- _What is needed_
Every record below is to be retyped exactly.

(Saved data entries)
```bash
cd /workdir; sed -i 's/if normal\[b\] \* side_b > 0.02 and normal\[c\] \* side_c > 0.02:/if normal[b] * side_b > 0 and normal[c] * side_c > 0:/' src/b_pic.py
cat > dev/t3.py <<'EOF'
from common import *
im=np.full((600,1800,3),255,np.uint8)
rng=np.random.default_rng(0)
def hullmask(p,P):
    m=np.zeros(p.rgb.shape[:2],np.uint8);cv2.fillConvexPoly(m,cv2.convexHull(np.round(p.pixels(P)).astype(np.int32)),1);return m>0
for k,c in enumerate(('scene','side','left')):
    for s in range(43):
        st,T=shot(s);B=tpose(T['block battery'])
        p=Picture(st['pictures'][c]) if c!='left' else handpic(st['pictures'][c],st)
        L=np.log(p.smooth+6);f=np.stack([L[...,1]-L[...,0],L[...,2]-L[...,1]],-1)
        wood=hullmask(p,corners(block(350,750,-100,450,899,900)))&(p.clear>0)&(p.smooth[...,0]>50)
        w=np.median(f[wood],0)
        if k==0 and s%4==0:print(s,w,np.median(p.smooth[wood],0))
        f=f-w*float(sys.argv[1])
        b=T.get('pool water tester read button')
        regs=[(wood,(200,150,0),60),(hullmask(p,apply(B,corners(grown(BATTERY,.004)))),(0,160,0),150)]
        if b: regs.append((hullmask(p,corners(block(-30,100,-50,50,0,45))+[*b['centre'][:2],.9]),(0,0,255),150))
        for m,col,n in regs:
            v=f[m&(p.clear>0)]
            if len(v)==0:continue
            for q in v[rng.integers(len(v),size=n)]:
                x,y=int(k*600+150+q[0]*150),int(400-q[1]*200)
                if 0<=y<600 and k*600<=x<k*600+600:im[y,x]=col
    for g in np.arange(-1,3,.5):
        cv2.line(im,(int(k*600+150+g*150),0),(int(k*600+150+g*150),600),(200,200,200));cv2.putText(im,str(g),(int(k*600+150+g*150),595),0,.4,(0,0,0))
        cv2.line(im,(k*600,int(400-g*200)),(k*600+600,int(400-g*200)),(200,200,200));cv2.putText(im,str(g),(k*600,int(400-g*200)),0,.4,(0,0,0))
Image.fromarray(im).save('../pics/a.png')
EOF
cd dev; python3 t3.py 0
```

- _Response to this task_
```bash
cd /workdir; sed -i 's/if normal\[b\] \* side_b > 0.02 and normal\[c\] \* side_c > 0.02:/if normal[b] * side_b > 0 and normal[c] * side_c > 0:/' src/b_pic.py
cat > dev/t3.py <<'EOF'
from common import *
im=np.full((600,1800,3),255,np.uint8)
rng=np.random.default_rng(0)
def hullmask(p,P):
    m=np.zeros(p.rgb.shape[:2],np.uint8);cv2.fillConvexPoly(m,cv2.convexHull(np.round(p.pixels(P)).astype(np.int32)),1);return m>0
for k,c in enumerate(('scene','side','left')):
    for s in range(43):
        st,T=shot(s);B=tpose(T['block battery'])
        p=Picture(st['pictures'][c]) if c!='left' else handpic(st['pictures'][c],st)
        L=np.log(p.smooth+6);f=np.stack([L[...,1]-L[...,0],L[...,2]-L[...,1]],-1)
        wood=hullmask(p,corners(block(350,750,-100,450,899,900)))&(p.clear>0)&(p.smooth[...,0]>50)
        w=np.median(f[wood],0)
        if k==0 and s%4==0:print(s,w,np.median(p.smooth[wood],0))
        f=f-w*float(sys.argv[1])
        b=T.get('pool water tester read button')
        regs=[(wood,(200,150,0),60),(hullmask(p,apply(B,corners(grown(BATTERY,.004)))),(0,160,0),150)]
        if b: regs.append((hullmask(p,corners(block(-30,100,-50,50,0,45))+[*b['centre'][:2],.9]),(0,0,255),150))
        for m,col,n in regs:
            v=f[m&(p.clear>0)]
            if len(v)==0:continue
            for q in v[rng.integers(len(v),size=n)]:
                x,y=int(k*600+150+q[0]*150),int(400-q[1]*200)
                if 0<=y<600 and k*600<=x<k*600+600:im[y,x]=col
    for g in np.arange(-1,3,.5):
        cv2.line(im,(int(k*600+150+g*150),0),(int(k*600+150+g*150),600),(200,200,200));cv2.putText(im,str(g),(int(k*600+150+g*150),595),0,.4,(0,0,0))
        cv2.line(im,(k*600,int(400-g*200)),(k*600+600,int(400-g*200)),(200,200,200));cv2.putText(im,str(g),(k*600,int(400-g*200)),0,.4,(0,0,0))
Image.fromarray(im).save('../pics/a.png')
EOF
cd dev; python3 t3.py 0
```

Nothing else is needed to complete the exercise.